Nothing could end the slaughter faster than the President of the United States standing up for Darfur and making a strong case before the United Nations. Ours is the only country with such clout. This is unimaginable, of course, for various reasons. It seems clear that Bush, and the oil companies that contributed so heavily to his 2000 presidential campaign, would like to see the existing trade sanctions on Sudan removed, so U.S. companies can get a piece of the action. Instead of standing up, the President has kept mum – leaving it to Secretary of State Condoleezza Rice to put the best face she can on his policy of appeasing Khartoum.

On July 8, SPLA leader John Garang was sworn in as vice president of Sudan, before a throng of 6 million cheering Sudanese. President Oman Bashir spoke in Arabic. Garang spoke in English, the preferred language among educated southerners, because of the country’s language diversity. Sudan’s future had never looked brighter. Garang was a charismatic and forceful leader who wanted a united Sudan. Three weeks later, Garang was killed in a helicopter crash. When word of his death emerged, angry riots broke out in Khartoum, and in Juba, the capital of South Sudan. Men with guns and clubs roamed the streets, setting fire to cars and office buildings. One hundred and thirty people were killed, thousands wounded.

No evidence of foul play in his death has been uncovered, as of this writing. The helicopter went down in rain and fog over mountainous terrain. Nevertheless, suspicions are rampant. SPLA and government officials are calling for calm, until the crash can be investigated by an international team of experts. All too ominously, the disaster recalls the 1994 airplane crash that killed Rwandan president, Juvenal Habyarimana, who was trying to implement a power-sharing agreement between Hutus and Tutsis. That crash touched off the explosive Rwandan genocide.
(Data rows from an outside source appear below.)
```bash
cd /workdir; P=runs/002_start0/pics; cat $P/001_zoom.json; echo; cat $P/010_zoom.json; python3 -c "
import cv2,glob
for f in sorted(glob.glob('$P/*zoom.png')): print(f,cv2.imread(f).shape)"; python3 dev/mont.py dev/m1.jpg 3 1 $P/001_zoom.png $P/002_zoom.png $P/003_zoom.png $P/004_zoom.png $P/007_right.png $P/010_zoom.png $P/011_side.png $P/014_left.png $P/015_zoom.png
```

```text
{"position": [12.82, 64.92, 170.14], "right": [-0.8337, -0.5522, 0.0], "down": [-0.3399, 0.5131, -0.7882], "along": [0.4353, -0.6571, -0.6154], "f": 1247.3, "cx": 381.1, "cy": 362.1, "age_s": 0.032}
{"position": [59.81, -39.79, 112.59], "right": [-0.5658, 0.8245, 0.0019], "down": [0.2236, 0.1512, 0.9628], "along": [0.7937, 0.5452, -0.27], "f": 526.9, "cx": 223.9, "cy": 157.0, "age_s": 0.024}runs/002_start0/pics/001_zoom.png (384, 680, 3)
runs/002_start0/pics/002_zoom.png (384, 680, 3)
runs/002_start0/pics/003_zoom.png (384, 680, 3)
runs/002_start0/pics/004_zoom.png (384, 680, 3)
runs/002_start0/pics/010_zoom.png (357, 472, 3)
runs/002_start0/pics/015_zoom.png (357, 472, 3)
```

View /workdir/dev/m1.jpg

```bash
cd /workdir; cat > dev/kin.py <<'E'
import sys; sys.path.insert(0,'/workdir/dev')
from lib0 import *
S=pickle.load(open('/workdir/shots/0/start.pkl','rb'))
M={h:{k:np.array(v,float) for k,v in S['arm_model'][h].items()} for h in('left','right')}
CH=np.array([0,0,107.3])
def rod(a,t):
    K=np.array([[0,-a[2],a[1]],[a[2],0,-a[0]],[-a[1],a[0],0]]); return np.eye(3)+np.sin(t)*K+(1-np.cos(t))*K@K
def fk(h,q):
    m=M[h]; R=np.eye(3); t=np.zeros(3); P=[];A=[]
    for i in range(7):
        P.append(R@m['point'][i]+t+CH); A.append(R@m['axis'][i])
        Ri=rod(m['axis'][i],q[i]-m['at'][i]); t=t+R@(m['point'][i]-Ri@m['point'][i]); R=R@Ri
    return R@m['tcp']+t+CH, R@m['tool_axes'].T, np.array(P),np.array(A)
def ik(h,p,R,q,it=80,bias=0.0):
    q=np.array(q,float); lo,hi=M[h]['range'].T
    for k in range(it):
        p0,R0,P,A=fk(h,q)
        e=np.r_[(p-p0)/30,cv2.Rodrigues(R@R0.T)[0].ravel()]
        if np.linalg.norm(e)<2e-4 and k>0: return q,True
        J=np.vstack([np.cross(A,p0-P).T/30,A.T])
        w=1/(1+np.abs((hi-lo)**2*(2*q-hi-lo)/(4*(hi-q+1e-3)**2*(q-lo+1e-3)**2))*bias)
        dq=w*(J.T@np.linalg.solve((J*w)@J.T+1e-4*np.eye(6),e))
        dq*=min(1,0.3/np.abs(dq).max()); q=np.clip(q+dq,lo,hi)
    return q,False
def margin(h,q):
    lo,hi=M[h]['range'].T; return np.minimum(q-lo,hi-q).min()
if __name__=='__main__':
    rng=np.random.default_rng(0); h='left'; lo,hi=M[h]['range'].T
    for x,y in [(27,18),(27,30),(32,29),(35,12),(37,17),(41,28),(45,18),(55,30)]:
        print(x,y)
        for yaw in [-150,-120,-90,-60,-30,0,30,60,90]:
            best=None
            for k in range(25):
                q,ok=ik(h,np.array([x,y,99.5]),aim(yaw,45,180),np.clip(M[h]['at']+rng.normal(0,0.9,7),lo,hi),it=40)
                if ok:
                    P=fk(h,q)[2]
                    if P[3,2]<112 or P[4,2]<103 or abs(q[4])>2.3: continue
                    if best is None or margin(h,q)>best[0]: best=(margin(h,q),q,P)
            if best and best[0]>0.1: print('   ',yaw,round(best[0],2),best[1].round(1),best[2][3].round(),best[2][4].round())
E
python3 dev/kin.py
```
What Garang’s death will mean for Sudan is unclear. The new peace was already precarious. His chosen successor, Salva Kiir Mayardit, appears less committed to a united Sudan

Nowhere is the potential impact of renewed war more threatening than in the camps of refugees – the 4 million Internally Displaced Persons (IDPs), driven from their homes during the North-South civil war, several hundred thousand encamped at the fringes of Khartoum as squatters or crowded into sprawling ghetto neighborhoods. Further west, in Darfur and Chad, another 2.5 million IDPs live in the precarious limbo of makeshift camps, in shelters cobbled together from plastic and sticks – prevented by the Janjaweed from returning to their villages, wholly dependent on outside aid.